Con relación a Oriente Medio, el documento adopta un enfoque basado en la afirmación de que la mayoría de las crisis regionales se han resuelto. Señala que la región fue una prioridad permanente para Washington debido a la energía, pero que las circunstancias han cambiado ahora que Estados Unidos se ha convertido en el mayor exportador mundial de energía.

La estrategia afirma que las políticas de Trump fortalecieron las alianzas en Asia Occidental para servir a los intereses estadounidenses, centrándose en Irán, retratado como un factor de desestabilización, y alegando que se ha debilitado tras los ataques estadounidenses e israelíes, una descripción que Zarean consideró ajena a la realidad regional. Estados Unidos definió cuatro objetivos principales en Oriente Medio: gestionar el flujo de energía, garantizar la seguridad de Israel, mantener abiertas las vías marítimas y combatir el terrorismo, lo que confirma la continua importancia geopolítica de la región a pesar del discurso declarado.

Zarean describió el contexto no declarado del documento como un reconocimiento implícito del declive del poder estadounidense y su incapacidad para gestionar crisis globales, admitiendo el fracaso de estrategias anteriores tanto a nivel interno como externo, y una transición de un sistema unipolar a uno internacional multipolar que reconoce a Rusia y China como potencias globales. Señaló que la notable presencia del nombre de Trump en el documento refleja una dimensión personal, intentando retratarlo como un realizador de logros y un paladín de la paz mundial.

Zarean también abordó las contradicciones en el documento, afirmando que Washington intenta sugerir que el dossier iraní se ha resuelto, pero que la vinculación de los temas de energía, vías marítimas y seguridad de Israel con Irán y el eje de la resistencia indica que Teherán sigue siendo un desafío no resuelto para Estados Unidos. Aseguró que el documento refleja la hegemonía de las ideas de la extrema derecha, que rechaza el orden liberal global, al tiempo que destaca el apoyo a regímenes autoritarios por motivos económicos y critica las instituciones internacionales en las que la confianza estadounidense ha disminuido.
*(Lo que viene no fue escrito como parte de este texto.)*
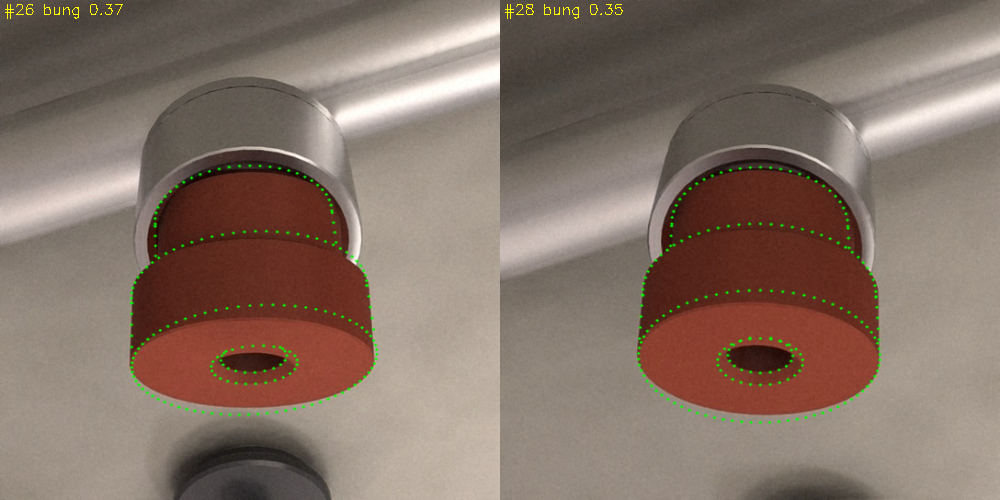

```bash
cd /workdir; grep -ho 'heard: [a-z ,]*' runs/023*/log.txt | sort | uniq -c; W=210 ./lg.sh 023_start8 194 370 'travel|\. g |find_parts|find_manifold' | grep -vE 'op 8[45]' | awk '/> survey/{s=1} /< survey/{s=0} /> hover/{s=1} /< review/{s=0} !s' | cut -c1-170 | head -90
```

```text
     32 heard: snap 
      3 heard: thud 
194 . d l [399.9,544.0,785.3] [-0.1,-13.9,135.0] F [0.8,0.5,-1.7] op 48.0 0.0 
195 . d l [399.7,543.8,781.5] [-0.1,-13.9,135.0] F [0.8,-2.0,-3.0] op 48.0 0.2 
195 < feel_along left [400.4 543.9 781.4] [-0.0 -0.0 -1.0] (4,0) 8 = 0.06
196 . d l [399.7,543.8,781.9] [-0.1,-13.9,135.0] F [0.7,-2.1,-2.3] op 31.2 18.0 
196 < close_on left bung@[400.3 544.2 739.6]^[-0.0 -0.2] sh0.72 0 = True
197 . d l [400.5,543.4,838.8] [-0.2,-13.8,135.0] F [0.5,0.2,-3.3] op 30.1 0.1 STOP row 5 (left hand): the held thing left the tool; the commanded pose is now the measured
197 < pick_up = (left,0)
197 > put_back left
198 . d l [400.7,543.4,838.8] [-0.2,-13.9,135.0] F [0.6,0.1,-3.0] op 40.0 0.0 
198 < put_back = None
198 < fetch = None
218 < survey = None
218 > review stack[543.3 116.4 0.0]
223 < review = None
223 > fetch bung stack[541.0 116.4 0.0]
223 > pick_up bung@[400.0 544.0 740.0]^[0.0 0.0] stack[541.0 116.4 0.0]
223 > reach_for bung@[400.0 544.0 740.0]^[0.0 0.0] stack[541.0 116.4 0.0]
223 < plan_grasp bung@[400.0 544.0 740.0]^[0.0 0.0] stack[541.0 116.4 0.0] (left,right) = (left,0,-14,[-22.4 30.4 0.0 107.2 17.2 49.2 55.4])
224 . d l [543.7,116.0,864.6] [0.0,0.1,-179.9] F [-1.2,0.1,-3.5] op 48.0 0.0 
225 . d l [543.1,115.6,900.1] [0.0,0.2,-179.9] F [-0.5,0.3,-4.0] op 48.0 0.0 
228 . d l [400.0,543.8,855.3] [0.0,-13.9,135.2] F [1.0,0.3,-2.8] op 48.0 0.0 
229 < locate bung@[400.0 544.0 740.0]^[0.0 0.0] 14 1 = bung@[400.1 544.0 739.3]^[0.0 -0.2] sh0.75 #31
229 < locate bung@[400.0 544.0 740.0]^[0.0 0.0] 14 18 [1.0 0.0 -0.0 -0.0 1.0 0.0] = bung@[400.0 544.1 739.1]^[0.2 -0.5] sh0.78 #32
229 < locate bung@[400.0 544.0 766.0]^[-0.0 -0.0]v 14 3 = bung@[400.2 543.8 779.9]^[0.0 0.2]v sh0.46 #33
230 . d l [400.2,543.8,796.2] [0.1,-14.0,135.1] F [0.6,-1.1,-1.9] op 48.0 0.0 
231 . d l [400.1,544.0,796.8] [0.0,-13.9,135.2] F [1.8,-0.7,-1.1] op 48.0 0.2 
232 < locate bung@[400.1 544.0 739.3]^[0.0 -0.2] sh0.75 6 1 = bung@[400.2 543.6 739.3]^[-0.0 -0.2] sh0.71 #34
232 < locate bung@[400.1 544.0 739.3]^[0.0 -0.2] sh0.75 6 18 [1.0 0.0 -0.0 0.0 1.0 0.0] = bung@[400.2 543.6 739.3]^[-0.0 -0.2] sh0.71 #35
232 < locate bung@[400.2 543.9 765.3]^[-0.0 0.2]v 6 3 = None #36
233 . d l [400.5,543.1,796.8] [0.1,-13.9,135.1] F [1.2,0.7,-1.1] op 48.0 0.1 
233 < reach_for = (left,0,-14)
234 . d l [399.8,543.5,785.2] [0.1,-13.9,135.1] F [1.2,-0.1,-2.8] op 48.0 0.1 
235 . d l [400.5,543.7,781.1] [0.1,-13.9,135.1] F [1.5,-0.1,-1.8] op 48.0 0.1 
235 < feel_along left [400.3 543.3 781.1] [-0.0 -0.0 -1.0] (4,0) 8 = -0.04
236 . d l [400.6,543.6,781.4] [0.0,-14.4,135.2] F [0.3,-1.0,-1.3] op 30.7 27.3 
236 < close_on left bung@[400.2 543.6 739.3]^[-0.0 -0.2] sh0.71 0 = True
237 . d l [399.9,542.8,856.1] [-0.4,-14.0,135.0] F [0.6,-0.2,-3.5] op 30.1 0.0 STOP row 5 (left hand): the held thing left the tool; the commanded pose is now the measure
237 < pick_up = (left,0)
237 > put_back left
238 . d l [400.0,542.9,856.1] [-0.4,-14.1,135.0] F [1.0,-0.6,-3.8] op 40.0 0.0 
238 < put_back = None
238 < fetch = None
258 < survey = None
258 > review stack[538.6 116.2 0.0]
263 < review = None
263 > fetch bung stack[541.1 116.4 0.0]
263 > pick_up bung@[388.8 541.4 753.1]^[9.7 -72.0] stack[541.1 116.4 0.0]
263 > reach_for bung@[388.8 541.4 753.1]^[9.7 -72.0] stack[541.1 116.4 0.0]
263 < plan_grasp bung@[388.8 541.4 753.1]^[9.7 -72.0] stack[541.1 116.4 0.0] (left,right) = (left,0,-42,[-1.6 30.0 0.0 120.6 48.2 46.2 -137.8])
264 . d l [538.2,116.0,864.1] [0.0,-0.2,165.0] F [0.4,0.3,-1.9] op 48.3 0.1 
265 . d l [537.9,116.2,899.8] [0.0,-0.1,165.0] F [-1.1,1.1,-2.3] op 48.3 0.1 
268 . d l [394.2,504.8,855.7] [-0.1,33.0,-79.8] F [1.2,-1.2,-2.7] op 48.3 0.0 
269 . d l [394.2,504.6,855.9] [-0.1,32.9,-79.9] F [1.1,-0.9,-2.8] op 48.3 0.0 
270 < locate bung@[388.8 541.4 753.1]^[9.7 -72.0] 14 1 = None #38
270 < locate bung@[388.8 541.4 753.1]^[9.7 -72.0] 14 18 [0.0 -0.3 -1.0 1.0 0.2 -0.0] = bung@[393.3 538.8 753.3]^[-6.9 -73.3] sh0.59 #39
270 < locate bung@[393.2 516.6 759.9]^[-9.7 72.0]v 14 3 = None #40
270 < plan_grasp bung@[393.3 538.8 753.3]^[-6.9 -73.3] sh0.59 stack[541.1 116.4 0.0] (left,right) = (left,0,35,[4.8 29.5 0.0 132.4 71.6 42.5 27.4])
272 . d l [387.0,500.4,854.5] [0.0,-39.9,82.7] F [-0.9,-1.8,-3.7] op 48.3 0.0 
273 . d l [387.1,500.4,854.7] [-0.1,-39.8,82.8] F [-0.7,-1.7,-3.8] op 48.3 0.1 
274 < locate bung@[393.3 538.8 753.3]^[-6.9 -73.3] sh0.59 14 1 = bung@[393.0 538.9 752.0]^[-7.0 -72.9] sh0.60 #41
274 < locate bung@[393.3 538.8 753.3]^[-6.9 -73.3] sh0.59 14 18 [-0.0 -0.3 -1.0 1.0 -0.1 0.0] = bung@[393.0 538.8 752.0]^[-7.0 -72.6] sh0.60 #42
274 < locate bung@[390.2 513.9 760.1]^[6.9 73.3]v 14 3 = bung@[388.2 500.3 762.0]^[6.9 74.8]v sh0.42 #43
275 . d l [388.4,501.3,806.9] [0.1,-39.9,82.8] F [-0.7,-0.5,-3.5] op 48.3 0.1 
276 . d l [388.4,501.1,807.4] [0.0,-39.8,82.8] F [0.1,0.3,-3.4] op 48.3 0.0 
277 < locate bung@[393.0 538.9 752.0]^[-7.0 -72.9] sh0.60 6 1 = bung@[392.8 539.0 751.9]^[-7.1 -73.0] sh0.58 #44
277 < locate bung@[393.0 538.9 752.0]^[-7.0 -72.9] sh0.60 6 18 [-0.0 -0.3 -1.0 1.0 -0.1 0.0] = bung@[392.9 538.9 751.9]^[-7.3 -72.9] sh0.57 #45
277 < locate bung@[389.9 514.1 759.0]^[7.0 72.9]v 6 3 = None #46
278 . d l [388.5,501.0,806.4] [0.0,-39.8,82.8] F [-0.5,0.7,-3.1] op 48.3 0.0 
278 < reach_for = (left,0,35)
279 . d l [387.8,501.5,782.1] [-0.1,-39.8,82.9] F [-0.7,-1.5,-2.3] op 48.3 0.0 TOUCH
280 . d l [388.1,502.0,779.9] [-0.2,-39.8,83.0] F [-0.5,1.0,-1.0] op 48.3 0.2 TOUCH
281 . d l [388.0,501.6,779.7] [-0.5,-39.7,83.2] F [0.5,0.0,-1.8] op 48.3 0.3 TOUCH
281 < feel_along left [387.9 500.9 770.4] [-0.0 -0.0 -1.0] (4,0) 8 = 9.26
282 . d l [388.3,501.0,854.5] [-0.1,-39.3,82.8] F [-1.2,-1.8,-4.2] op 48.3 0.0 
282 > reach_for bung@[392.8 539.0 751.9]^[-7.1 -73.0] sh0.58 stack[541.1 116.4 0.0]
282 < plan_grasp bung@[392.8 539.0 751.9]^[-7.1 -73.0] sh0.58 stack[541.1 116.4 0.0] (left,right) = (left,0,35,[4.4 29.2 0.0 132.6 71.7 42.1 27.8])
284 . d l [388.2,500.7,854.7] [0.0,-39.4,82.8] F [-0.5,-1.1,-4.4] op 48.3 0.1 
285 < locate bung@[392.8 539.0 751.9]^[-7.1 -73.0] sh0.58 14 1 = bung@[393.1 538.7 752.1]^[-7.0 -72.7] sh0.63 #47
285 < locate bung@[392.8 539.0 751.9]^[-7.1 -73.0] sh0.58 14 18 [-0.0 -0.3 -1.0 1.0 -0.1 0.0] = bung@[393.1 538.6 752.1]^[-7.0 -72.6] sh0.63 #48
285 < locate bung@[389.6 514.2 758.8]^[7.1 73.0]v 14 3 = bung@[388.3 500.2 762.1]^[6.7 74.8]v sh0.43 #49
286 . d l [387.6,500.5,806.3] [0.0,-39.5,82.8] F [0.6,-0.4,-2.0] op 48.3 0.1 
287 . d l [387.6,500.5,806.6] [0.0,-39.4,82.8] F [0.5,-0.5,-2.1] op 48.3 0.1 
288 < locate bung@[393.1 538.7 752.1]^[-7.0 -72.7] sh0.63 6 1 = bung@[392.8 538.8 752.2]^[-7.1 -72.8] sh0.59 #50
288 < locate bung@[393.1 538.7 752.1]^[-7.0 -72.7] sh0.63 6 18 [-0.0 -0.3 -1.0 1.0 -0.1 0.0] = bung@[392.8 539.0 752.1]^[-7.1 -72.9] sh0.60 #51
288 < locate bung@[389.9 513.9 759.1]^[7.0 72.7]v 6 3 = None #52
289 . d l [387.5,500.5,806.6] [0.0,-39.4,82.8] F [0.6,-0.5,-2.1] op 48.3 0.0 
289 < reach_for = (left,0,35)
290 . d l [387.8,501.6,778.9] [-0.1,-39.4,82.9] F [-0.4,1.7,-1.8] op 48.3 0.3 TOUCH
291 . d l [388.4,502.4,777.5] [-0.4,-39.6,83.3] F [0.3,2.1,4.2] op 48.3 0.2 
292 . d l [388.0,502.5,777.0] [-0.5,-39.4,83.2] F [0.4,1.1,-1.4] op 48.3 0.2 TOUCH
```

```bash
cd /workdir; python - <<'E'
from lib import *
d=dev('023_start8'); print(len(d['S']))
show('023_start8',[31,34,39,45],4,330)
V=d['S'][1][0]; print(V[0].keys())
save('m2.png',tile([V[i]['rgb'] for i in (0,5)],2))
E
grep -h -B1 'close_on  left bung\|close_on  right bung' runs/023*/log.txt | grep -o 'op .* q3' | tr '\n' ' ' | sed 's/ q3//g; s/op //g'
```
En respuesta a una pregunta sobre la fiabilidad del documento, Zarean afirmó que restar importancia a Oriente Medio y al dossier iraní no es realista. Subrayó que la apertura de un consulado estadounidense en el Kurdistán, los intentos de desarmar a Hezbolá y los esfuerzos para disolver las Unidades de Movilización Popular en Irak confirman que Estados Unidos no tiene intención de abandonar la región y continuará con su enfoque intervencionista.

Asimismo, indicó que Washington busca gestionar la tensión con Rusia y China en América Latina mediante presión económica y psicológica, en lugar de un enfrentamiento militar directo, ya sea en Venezuela o en otros países.

Respecto a Corea del Norte y Afganistán, Zarean confirmó que Estados Unidos evita los asuntos de alto costo y rendimiento limitado, abordándolos según un cálculo de ganancias y pérdidas.